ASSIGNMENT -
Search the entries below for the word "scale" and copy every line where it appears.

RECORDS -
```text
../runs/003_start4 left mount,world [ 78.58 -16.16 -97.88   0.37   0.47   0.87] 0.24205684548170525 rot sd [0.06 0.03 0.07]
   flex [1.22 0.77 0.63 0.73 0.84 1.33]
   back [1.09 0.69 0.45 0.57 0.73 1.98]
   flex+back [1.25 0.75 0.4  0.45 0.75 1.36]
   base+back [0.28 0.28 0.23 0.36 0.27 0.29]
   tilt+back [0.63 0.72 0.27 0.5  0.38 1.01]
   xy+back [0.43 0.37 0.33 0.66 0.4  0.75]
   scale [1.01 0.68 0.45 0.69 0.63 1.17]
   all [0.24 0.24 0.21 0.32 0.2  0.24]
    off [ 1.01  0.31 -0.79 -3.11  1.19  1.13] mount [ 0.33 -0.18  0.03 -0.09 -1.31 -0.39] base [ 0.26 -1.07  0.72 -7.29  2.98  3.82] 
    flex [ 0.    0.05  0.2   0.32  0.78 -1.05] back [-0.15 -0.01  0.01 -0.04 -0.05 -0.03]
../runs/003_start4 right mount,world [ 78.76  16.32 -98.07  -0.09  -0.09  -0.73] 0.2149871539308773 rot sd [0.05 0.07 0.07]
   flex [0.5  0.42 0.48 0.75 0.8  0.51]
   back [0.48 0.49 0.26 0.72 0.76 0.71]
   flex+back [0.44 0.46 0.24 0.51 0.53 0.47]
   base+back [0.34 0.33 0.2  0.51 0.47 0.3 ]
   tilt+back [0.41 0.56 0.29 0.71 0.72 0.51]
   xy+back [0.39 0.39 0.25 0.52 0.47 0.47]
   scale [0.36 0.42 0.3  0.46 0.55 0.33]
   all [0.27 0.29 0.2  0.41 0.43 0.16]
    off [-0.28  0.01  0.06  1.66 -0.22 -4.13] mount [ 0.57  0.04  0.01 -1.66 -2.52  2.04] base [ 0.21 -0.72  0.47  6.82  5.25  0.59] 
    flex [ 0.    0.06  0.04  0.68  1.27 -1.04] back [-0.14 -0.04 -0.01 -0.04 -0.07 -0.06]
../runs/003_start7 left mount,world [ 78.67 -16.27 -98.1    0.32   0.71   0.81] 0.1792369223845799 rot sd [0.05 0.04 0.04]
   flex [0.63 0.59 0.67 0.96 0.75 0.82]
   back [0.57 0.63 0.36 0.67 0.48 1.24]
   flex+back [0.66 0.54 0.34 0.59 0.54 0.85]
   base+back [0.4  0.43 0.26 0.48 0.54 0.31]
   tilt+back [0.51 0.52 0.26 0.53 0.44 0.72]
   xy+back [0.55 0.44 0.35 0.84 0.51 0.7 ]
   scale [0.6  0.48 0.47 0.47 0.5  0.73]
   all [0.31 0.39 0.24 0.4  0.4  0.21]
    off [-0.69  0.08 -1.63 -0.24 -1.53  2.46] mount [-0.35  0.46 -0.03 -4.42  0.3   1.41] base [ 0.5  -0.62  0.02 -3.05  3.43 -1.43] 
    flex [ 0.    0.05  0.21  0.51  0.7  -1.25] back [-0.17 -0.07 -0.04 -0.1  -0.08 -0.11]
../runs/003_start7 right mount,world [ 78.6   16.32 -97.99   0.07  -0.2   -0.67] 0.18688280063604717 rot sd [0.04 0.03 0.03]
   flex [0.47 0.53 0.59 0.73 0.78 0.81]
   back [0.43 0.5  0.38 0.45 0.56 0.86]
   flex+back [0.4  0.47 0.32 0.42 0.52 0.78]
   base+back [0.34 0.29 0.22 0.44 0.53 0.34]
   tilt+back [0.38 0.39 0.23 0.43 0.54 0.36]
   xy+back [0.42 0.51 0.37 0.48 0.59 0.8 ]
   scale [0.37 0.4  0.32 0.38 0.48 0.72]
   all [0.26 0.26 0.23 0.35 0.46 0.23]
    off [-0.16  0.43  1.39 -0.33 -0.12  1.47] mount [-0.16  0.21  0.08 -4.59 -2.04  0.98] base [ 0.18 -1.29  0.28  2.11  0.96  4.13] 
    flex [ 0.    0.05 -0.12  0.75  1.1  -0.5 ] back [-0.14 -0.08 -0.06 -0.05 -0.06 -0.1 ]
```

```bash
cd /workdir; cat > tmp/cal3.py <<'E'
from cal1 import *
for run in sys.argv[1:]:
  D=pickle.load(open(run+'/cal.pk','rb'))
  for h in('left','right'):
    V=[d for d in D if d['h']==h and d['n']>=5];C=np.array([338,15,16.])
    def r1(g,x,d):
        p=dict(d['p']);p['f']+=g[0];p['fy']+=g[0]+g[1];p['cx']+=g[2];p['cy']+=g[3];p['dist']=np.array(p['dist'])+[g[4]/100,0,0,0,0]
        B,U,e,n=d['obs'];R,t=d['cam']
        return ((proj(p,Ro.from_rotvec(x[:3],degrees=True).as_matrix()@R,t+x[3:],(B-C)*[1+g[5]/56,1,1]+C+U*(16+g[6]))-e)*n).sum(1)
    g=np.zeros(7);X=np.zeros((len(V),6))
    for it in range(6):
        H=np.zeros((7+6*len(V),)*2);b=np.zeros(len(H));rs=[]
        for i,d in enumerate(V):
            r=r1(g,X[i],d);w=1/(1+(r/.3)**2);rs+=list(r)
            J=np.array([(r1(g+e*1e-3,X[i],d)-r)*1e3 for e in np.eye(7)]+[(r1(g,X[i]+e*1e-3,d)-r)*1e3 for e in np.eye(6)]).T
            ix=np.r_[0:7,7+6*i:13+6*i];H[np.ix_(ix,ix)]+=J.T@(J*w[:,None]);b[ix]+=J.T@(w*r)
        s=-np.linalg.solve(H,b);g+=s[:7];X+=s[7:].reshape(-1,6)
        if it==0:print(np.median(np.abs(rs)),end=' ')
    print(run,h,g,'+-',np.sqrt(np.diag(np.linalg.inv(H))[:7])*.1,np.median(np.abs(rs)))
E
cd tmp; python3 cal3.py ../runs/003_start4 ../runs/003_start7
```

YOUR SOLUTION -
   scale [1.01 0.68 0.45 0.69 0.63 1.17]
   scale [0.36 0.42 0.3  0.46 0.55 0.33]
   scale [0.6  0.48 0.47 0.47 0.5  0.73]
   scale [0.37 0.4  0.32 0.38 0.48 0.72]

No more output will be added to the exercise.